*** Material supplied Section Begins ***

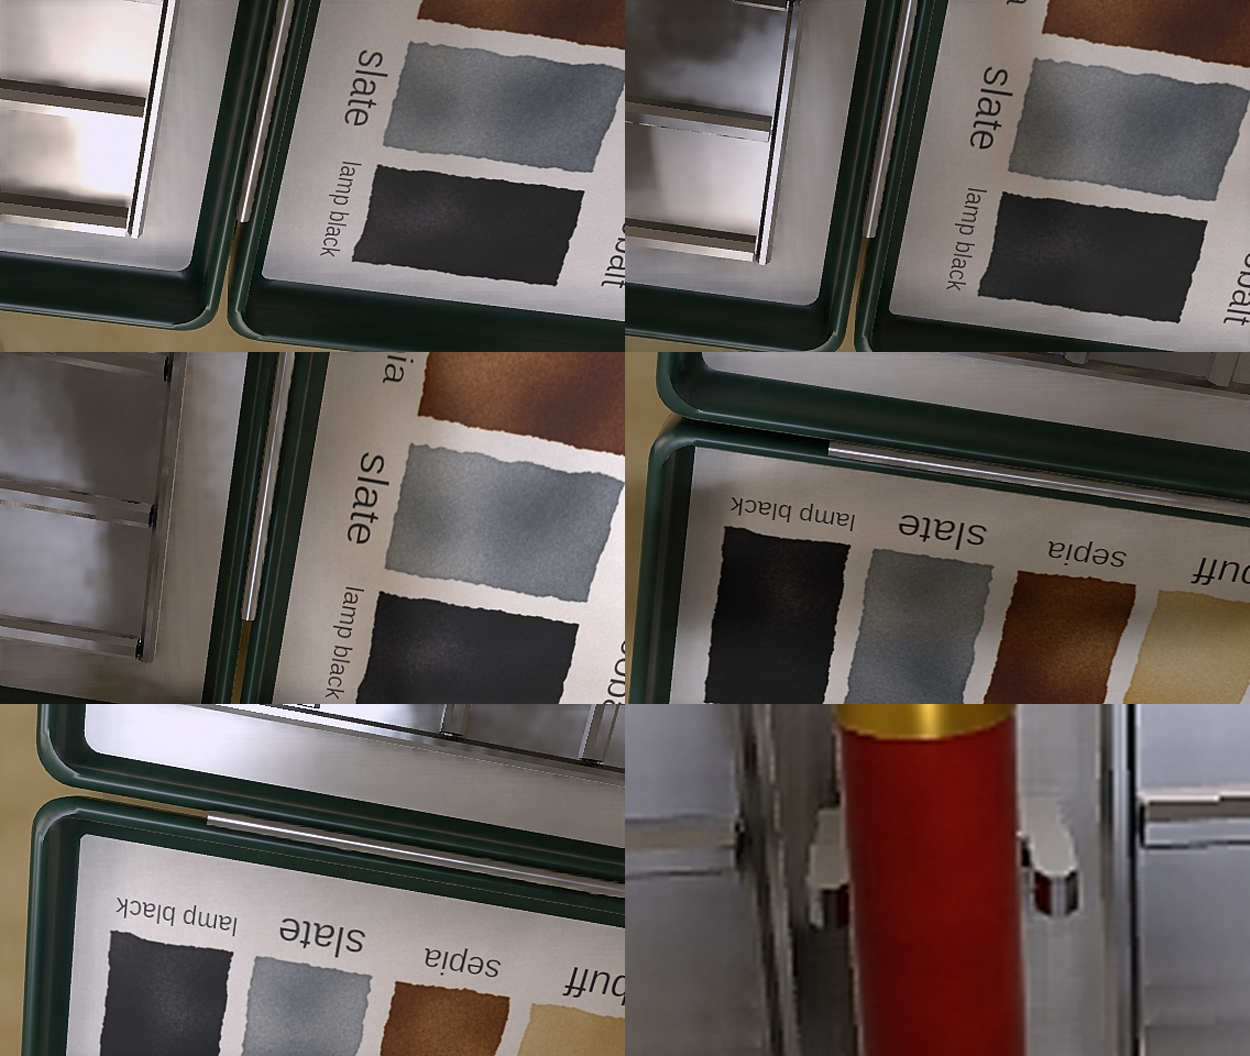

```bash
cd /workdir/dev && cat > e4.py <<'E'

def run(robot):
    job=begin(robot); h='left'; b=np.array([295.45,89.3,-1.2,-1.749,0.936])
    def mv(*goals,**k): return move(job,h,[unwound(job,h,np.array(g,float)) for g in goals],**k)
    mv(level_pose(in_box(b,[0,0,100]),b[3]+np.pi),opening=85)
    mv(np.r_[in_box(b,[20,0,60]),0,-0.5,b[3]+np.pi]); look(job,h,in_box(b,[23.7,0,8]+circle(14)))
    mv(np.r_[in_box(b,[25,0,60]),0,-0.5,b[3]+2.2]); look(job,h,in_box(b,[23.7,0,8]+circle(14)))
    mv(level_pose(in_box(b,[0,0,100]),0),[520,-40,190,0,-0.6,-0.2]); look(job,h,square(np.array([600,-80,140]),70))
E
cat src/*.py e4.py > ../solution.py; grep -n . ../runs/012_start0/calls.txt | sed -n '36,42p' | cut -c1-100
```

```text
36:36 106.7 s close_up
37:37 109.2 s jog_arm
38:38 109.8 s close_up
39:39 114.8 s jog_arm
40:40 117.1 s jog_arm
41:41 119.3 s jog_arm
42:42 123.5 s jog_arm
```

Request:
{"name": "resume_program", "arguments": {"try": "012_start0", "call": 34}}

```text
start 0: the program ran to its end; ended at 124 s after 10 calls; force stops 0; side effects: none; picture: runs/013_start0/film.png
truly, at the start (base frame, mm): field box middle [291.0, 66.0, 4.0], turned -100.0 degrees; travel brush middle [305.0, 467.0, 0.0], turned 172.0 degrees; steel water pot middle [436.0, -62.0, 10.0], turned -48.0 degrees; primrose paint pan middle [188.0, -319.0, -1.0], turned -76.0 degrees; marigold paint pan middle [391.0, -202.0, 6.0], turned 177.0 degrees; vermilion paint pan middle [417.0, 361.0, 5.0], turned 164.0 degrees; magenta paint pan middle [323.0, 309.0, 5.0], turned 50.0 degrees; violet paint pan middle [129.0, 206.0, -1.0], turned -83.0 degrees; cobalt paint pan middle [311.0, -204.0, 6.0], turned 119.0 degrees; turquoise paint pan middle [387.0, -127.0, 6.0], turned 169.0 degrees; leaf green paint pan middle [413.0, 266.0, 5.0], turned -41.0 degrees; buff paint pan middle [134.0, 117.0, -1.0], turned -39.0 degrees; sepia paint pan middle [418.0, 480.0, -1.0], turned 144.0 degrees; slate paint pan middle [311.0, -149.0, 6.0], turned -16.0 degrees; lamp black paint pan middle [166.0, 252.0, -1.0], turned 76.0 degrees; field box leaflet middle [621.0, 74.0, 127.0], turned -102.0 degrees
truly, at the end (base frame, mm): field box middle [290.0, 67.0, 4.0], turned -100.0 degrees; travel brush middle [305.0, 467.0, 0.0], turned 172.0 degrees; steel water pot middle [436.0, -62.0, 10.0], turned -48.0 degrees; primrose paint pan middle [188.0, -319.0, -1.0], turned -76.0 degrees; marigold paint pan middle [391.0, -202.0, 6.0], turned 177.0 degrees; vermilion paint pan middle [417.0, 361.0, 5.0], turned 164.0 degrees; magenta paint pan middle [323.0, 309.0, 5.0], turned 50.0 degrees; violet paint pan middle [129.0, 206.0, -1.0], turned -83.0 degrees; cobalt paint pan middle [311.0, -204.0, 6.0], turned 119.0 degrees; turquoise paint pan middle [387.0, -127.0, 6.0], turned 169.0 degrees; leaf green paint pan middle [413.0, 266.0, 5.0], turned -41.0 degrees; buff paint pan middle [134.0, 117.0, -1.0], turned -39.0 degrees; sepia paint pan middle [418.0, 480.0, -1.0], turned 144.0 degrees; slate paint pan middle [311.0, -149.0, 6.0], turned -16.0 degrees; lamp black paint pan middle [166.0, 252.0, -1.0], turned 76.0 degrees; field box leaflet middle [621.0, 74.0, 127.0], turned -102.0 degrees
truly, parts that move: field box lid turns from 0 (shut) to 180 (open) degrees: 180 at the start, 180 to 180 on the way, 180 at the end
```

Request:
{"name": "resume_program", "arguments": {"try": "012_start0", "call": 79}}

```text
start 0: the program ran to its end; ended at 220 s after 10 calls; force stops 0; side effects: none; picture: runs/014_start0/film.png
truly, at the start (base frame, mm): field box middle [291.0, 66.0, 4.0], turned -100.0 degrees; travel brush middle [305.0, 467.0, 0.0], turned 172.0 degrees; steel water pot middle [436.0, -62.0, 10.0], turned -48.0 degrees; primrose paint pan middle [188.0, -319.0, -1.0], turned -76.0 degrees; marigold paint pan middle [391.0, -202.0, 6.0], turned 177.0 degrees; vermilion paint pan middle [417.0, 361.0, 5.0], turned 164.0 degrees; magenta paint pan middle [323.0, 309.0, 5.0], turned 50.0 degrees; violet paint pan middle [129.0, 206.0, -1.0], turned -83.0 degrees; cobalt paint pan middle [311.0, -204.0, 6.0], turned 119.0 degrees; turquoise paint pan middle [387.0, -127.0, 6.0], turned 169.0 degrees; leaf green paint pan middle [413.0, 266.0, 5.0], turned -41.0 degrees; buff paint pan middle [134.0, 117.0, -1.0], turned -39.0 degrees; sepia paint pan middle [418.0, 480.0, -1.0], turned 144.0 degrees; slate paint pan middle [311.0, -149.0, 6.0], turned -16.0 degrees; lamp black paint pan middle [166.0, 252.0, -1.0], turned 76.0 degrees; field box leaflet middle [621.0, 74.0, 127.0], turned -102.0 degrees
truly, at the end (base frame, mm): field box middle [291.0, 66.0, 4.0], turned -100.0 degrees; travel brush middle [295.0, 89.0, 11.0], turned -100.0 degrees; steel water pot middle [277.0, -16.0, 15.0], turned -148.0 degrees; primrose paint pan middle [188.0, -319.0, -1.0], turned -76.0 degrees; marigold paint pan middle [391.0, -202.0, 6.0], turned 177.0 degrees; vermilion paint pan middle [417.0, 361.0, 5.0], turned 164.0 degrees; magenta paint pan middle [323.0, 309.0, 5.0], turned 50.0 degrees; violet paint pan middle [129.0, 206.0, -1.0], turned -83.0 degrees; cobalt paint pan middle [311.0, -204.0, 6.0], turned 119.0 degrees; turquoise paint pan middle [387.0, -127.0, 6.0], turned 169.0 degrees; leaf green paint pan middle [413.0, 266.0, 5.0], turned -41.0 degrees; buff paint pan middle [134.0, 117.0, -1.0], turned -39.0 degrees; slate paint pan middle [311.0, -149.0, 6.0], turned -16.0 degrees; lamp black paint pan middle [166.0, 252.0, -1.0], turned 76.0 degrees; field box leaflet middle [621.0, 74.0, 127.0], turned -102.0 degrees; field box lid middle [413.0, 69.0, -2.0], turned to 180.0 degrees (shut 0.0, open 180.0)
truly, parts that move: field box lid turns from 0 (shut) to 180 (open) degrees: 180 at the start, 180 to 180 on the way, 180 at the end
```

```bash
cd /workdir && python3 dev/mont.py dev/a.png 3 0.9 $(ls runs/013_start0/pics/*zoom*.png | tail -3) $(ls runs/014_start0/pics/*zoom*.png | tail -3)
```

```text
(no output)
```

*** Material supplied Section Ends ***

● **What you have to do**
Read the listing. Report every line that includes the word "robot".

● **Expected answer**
def run(robot):
    job=begin(robot); h='left'; b=np.array([295.45,89.3,-1.2,-1.749,0.936])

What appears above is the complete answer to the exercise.